News Analysis By Leo Odera Omolo
The food security in East Africa could deepen further due to shortages in output of millets and sorghum, the traditional stable cereals for some communities.
According to projections by the United Nations office for the co-ordination of humanitarian Affairs (UN-Ocha), production of the two cereals in Kenya will fall by five percent compared with five-year average, while in the ungovernable Republic of Somalia it will decline by five per cent.
In northern Tanzania and parts of Burundi, production will fall by as much as 15 per cent, although surplus from other regions may even out the deficit nationality in these countries.
The only bright spot in the region is the tiny Republic of Rwanda, where production is expected to go up by two per cent. Declines will also being experienced in Ethiopia and in the Sudan, UN-ocha says in a report just released in Nairobi.
According t the agency, the main reason fro the shortfalls is generalized decline in rainfall across East Africa, which has now gone on for more than a decade.
A study co-ordinated by the US National Aeronautic and space Administration recently related the declining rainfall patterns in the region to the heating up of the Indian Ocean due to global warming.
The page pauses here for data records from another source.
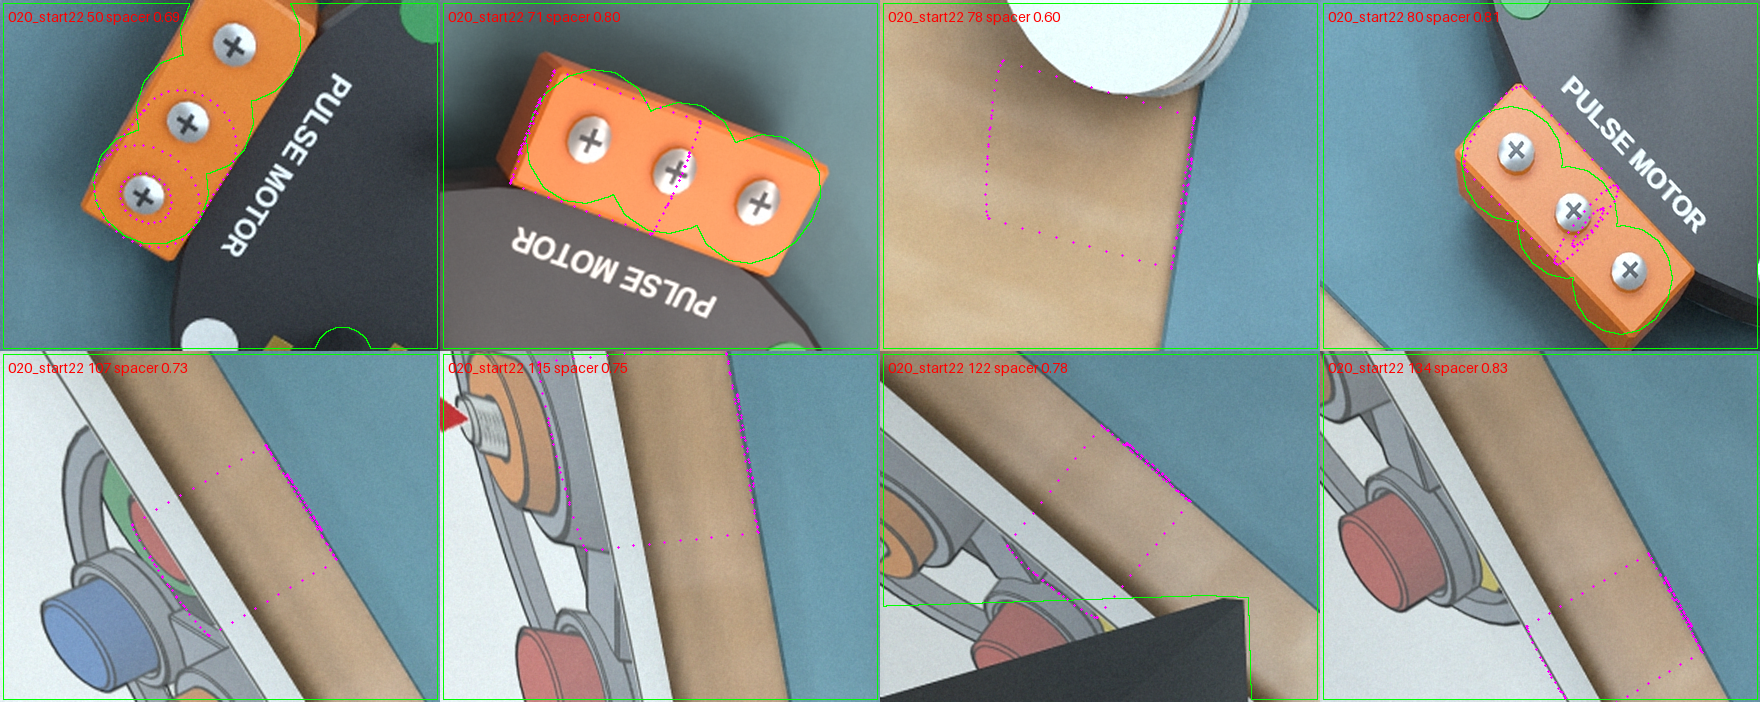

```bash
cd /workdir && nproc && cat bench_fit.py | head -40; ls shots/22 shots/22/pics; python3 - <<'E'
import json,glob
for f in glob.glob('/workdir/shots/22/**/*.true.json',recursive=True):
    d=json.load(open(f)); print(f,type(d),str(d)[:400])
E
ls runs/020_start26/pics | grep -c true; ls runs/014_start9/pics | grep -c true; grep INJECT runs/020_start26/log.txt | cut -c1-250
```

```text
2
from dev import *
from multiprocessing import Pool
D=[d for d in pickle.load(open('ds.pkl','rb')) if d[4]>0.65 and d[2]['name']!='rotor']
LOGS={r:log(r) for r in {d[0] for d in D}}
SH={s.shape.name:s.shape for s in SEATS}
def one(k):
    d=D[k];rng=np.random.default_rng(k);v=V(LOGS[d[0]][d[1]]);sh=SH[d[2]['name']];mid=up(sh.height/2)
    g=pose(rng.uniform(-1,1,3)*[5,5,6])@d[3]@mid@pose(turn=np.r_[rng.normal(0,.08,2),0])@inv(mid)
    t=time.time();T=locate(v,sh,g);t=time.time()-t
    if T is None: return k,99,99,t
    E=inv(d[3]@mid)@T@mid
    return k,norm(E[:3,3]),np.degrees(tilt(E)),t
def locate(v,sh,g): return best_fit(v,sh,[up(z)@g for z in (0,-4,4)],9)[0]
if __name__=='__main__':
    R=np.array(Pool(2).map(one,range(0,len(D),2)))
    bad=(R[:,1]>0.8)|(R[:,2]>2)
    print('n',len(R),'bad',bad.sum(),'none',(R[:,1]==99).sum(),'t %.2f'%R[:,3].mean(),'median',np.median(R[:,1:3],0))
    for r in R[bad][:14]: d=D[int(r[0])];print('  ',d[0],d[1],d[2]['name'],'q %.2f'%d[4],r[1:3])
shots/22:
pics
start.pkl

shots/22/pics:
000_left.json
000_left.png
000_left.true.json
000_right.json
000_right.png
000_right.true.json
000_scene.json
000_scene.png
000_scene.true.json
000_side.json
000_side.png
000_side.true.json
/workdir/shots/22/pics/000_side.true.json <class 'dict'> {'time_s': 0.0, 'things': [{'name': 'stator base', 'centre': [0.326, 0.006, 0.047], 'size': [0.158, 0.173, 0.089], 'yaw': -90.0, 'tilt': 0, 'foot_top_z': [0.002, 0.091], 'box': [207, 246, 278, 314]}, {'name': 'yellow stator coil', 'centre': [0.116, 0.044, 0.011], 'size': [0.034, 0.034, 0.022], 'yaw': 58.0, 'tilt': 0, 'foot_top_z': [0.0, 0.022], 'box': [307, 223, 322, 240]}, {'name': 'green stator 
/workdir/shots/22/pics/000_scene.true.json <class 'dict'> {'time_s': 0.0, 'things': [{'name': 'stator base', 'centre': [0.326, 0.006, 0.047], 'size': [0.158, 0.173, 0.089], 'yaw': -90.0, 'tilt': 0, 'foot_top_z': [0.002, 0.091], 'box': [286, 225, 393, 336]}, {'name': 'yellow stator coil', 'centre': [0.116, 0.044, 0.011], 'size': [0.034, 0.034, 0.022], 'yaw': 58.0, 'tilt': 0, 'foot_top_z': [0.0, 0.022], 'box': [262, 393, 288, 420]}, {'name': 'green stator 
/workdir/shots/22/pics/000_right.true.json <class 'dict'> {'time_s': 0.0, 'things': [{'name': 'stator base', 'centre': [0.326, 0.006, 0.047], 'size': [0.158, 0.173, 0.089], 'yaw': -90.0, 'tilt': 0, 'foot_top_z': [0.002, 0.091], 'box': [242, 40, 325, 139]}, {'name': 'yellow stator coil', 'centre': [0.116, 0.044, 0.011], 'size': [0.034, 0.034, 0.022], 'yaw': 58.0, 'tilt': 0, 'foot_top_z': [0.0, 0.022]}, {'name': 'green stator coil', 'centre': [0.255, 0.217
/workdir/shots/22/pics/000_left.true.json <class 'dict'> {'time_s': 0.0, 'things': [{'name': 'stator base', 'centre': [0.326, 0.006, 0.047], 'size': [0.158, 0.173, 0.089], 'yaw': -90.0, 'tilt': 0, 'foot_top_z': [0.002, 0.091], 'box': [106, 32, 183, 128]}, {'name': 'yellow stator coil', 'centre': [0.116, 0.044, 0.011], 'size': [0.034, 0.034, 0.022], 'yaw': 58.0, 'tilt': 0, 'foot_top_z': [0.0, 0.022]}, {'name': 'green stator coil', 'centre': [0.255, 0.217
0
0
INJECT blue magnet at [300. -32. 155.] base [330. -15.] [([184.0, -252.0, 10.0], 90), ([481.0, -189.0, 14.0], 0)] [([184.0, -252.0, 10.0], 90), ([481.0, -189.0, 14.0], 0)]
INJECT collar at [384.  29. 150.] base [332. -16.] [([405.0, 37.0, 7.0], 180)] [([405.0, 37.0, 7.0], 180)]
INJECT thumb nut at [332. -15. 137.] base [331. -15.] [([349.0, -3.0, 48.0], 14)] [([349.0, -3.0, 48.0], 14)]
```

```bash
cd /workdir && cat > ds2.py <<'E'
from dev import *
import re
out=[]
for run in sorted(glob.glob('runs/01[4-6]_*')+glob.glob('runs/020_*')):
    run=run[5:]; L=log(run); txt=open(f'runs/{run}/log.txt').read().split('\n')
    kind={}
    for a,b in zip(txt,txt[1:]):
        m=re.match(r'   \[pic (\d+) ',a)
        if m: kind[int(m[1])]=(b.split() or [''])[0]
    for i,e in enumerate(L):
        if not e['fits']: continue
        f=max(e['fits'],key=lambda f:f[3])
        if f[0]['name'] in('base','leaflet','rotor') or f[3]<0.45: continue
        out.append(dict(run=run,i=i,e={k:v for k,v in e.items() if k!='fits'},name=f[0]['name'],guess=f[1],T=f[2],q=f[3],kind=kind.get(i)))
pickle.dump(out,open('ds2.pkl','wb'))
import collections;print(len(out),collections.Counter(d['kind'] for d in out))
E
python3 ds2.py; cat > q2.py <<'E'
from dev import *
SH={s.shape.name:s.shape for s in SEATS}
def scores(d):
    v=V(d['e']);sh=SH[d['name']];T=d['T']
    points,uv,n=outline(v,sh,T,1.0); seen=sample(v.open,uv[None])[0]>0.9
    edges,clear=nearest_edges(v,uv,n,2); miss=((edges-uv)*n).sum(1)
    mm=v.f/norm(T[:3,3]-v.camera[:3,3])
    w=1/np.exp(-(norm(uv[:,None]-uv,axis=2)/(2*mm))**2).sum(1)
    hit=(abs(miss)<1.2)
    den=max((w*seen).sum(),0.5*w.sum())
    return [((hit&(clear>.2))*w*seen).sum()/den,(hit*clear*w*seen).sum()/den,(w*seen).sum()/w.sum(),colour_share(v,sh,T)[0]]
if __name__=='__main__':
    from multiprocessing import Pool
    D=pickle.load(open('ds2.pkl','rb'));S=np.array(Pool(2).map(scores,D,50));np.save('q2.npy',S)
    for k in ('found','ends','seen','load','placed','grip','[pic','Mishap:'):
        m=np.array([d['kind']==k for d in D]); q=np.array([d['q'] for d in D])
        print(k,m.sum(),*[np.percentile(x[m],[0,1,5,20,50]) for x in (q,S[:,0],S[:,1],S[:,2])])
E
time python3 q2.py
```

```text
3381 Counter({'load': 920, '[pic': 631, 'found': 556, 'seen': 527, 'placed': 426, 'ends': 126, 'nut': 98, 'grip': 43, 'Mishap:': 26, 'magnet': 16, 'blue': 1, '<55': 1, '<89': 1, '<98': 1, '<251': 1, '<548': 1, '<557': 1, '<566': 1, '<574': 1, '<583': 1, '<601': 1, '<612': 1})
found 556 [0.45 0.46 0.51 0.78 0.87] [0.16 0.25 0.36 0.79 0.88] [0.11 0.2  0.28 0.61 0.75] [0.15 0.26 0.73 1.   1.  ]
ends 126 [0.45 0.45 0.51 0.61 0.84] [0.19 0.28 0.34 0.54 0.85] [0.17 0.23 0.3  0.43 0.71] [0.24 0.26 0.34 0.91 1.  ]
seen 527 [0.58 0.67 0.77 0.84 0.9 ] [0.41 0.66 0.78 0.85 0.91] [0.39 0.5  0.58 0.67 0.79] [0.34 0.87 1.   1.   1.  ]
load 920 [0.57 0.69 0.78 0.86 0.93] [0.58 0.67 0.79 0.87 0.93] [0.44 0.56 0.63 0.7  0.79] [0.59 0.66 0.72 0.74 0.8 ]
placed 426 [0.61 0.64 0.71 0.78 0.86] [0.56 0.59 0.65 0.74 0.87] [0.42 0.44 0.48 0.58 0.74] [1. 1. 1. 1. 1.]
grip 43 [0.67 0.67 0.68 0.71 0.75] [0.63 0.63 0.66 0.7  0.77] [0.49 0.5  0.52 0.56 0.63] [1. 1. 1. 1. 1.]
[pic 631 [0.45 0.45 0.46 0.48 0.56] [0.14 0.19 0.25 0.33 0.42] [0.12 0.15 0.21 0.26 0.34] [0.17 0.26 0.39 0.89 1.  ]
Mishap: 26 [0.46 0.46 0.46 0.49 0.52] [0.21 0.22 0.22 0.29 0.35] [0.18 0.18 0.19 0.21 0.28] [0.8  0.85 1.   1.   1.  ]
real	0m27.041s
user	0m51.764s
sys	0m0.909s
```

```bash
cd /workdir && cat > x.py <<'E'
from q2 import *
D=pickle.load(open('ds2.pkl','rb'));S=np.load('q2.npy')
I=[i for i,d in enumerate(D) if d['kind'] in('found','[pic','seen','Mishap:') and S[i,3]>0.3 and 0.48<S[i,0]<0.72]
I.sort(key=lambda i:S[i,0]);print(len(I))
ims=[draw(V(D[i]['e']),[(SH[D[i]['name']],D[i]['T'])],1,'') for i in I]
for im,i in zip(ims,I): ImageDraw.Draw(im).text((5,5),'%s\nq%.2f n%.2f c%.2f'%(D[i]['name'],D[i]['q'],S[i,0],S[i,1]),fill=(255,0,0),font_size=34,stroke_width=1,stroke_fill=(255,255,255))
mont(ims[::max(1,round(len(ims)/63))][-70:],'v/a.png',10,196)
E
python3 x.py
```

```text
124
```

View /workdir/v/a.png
According to the study, the phenomenon was leading to move rain falling on the ocean itself, as opposed to the winter lands.
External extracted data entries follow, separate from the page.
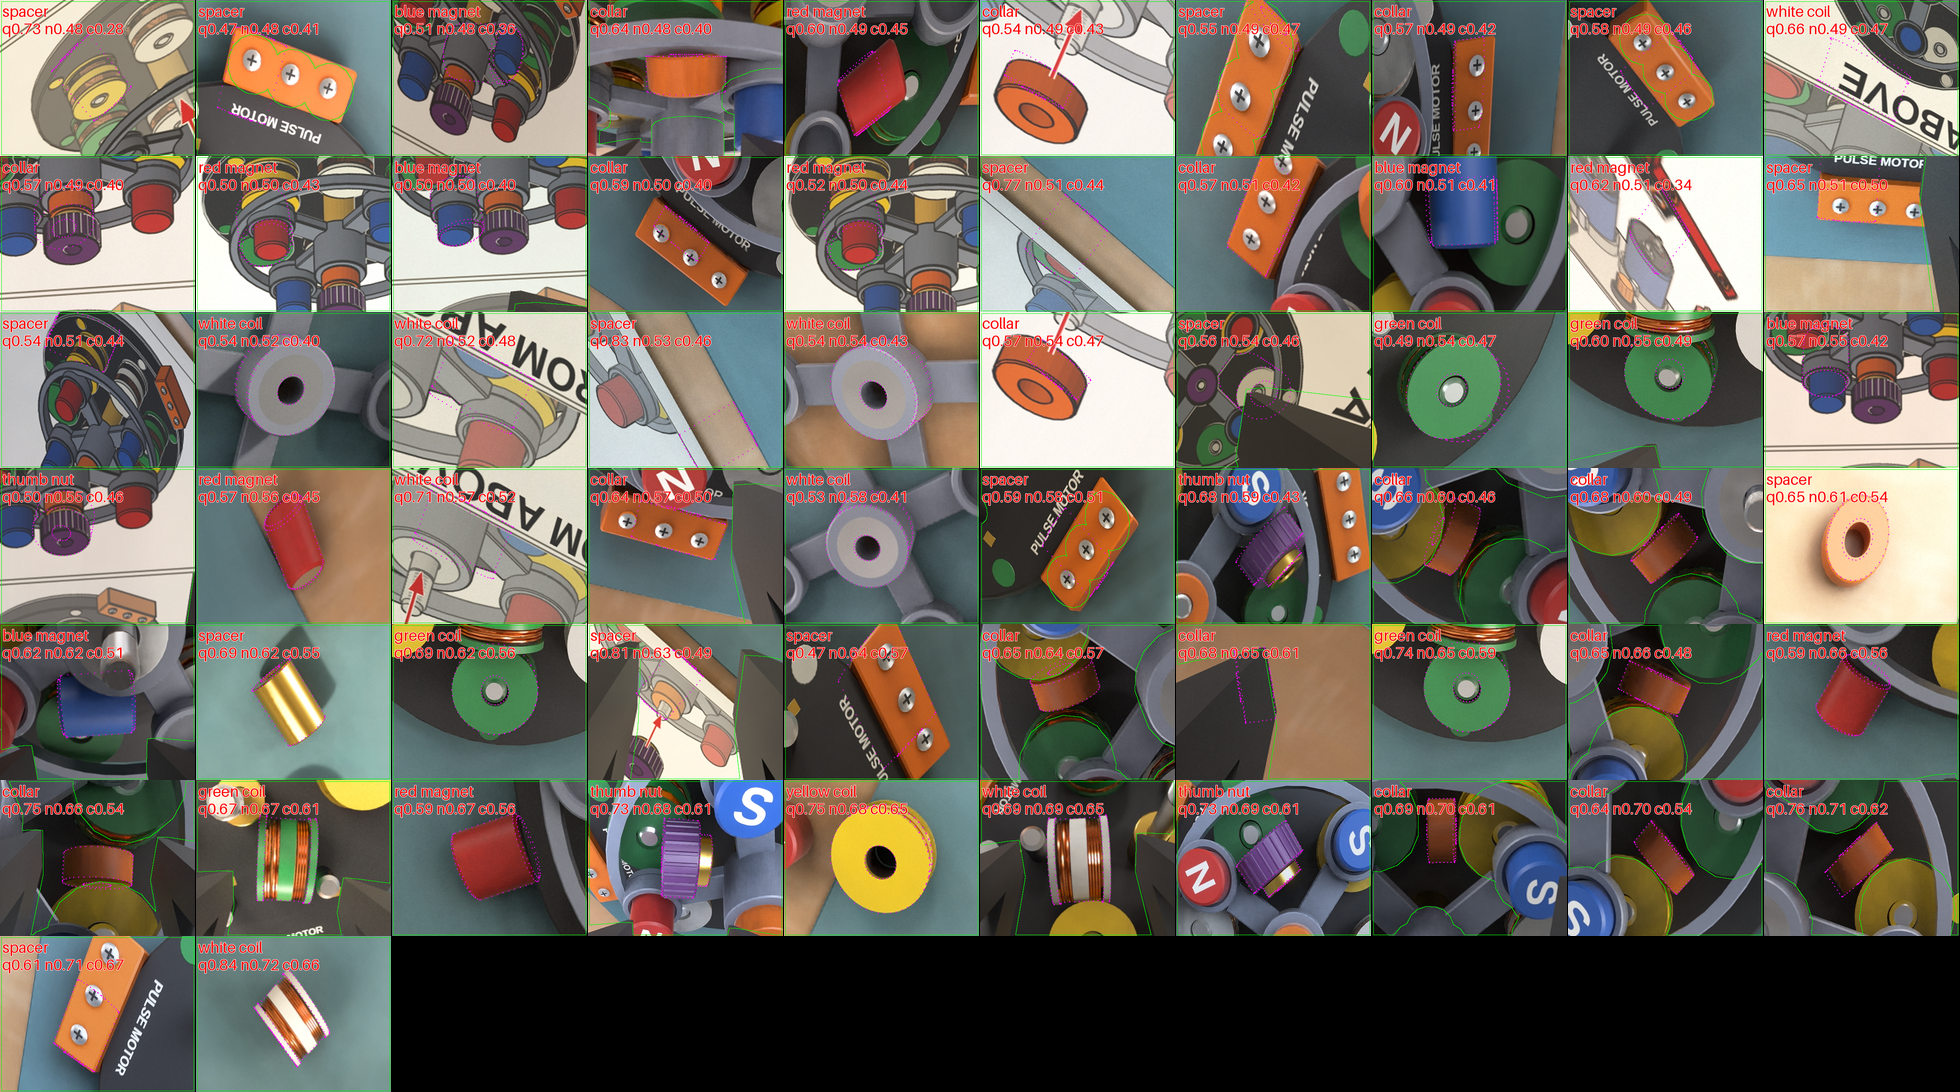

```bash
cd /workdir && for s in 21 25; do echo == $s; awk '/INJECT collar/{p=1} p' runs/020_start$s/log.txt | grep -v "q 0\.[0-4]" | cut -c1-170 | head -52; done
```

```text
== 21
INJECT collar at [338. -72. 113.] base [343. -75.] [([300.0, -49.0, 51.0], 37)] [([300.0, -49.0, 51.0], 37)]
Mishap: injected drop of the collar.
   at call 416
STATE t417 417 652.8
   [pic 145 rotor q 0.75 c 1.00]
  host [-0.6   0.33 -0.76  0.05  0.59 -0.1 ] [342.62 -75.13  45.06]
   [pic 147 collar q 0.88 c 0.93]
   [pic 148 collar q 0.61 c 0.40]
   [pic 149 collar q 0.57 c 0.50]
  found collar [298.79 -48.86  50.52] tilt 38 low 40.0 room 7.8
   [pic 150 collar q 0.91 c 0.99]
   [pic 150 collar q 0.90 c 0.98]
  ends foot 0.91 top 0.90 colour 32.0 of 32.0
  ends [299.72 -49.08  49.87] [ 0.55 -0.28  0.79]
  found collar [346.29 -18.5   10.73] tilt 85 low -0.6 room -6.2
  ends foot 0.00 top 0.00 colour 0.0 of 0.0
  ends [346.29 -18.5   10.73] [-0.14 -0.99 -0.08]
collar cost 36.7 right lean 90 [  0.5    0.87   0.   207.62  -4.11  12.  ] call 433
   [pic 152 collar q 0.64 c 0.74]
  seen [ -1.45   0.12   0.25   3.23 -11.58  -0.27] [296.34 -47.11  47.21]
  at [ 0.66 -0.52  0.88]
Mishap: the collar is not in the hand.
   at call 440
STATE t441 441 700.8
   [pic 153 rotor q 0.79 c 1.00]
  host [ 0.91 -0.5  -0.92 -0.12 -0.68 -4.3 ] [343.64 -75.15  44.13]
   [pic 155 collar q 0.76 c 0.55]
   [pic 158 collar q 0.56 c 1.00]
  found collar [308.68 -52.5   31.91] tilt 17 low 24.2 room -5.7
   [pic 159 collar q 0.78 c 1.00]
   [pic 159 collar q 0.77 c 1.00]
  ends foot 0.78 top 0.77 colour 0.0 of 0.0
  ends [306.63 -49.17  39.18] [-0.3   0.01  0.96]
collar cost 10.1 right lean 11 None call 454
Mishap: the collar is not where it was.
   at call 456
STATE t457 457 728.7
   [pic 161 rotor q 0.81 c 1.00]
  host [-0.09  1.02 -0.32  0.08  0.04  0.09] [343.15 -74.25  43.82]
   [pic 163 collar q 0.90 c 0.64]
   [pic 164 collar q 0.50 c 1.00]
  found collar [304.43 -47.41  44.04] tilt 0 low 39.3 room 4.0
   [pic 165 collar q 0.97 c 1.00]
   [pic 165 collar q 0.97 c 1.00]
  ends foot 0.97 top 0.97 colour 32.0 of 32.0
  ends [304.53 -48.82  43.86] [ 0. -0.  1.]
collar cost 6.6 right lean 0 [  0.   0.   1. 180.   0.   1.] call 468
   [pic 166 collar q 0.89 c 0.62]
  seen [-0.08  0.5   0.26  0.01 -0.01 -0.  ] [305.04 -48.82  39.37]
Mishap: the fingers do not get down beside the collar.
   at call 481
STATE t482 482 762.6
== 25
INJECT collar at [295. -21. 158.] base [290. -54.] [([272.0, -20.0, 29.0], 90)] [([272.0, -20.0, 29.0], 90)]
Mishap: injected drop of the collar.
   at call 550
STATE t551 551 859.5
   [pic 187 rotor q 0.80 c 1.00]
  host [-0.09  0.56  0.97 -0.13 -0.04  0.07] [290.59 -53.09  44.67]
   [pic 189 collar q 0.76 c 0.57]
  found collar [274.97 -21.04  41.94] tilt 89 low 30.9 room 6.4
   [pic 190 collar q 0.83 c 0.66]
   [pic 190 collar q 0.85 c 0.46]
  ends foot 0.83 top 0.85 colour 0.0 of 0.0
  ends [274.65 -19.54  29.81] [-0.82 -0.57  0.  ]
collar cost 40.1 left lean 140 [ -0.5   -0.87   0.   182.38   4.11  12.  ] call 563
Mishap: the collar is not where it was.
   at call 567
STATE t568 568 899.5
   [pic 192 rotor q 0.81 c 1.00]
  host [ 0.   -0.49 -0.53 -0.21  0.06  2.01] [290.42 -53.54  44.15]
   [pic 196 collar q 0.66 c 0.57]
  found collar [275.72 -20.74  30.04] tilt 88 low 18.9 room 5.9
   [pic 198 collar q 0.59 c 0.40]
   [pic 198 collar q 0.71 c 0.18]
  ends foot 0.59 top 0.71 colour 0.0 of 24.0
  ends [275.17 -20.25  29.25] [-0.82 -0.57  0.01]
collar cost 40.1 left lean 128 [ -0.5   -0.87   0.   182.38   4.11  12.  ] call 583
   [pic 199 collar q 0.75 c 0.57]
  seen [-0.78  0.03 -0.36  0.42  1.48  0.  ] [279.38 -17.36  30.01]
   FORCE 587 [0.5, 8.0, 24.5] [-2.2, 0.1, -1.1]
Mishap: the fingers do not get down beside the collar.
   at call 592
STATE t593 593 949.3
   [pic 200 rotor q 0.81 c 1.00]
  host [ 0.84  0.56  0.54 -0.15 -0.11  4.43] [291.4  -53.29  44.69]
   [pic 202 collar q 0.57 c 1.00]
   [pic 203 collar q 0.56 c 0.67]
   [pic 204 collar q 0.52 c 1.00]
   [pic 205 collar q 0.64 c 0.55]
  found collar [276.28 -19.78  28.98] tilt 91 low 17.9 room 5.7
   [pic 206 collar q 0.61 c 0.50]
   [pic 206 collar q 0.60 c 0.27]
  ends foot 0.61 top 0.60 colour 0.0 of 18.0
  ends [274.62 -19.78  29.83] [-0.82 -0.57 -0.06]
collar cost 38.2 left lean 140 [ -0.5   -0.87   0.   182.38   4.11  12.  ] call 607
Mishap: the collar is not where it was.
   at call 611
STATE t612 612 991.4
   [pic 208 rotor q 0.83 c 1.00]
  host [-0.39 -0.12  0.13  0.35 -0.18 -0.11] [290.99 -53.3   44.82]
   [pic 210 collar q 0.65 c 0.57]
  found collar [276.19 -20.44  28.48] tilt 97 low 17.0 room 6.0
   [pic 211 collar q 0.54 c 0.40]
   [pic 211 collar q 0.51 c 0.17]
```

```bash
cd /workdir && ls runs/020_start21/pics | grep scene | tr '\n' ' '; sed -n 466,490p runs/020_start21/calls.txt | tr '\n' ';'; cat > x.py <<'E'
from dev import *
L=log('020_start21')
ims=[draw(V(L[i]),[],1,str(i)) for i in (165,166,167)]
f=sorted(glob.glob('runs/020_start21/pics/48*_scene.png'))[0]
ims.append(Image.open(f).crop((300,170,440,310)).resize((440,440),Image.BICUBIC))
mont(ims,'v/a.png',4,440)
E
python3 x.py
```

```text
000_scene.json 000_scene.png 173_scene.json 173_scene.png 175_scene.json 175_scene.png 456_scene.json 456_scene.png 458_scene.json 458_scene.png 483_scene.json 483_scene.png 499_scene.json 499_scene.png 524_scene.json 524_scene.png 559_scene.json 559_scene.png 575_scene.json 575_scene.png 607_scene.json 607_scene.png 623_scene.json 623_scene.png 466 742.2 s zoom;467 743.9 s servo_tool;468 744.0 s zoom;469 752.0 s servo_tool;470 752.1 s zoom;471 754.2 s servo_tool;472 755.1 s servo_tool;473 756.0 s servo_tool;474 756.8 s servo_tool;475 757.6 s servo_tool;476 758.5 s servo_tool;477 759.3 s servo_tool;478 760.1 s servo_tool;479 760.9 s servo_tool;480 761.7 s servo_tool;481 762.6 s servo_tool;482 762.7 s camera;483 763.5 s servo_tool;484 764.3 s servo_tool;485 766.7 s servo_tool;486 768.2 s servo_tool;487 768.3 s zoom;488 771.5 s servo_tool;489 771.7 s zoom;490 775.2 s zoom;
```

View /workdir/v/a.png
In Kenya, UN-Ocha says the largest decrease in millet and Sorghum production will occur in the Rift Valley, the countrys bread basket in Tanzania, most central districts will have normal or above-normal production. Northern districts such as Shinyanga ,Arusha,Mara,Mwanza,Kigoma will however experience shortfalls of up to 10 per cent.
Analyst say that the production shortfalls of the two cereals is expected to hit Kenya particularly hard, given that the production of the countrys stable food grain, maize was seriously disrupted by the post-election crisis earlier in the year.
Many farmers fled their farms during the post-election violence that erupted in the period covering January,February and March 2008. Many of the rural farmers move to the Internally Displaced Peoples camps (IDP) leaving behind maturing food crops un attended in the farms only to find their crops vandalized.
According to estimates by Eastern Africa grain council, Kenya could be forced to import up to six million bags of maize to cover its growing shortfalls, with 1.6 million being imported this year alone.
It is moderately being estimated that close to million Kenyans are facing starvation especially in the north rift of the rift valley province in areas like Baringo, West Pokot, Marakwet, Turkana, and Samburu region.
The acute shortage of food grain is also being experienced in the agriculturally rich region like the south rift districts of Kericho, Bomet, Kisii,Narok Kuria, Bureti and Sotik districts.
Proper farm cultivation was disrupted by the post-election violence that engulfed the country in security sensitive regions like Moho, Uasin Gishu and Nakuru region.
This time around even usually self efficiency in food grains like Kisii, Kuria, and greater Southern Nyanza are reportedly experiencing acute shortage of maize. This has sent the prices of maize skyrocketing to matter double proportions by the rural poor population.
A tin of kg of maize is commonly and popularly known as gorogoro is now fetching as much as 65 which brings a sack of 90kg of maize to ksh.2600/= in the normal circumstances this would cost as little as 800 or 900/= particularly during harvest time.
But of the worker retail prices of food grain coming down . it has shot up by nearly 100% many families in western Kenya can no longer afford one meal a day leave alone the three meals a day . people are reportedly selling their livestock and even pieces of land parcels in order to set the scarce cash for buying food for their families.
The famine is fact aperationg for maize growing areas like Trans Nzoia , Bungoma, and Kakamega region which are the backbone of food grains. Trans Nzoia is known as the granary of Kenya but the post election violence this year has seriously attracted cultivation in these areas exposing millions of Kenyans and other African people to hunger and starvation.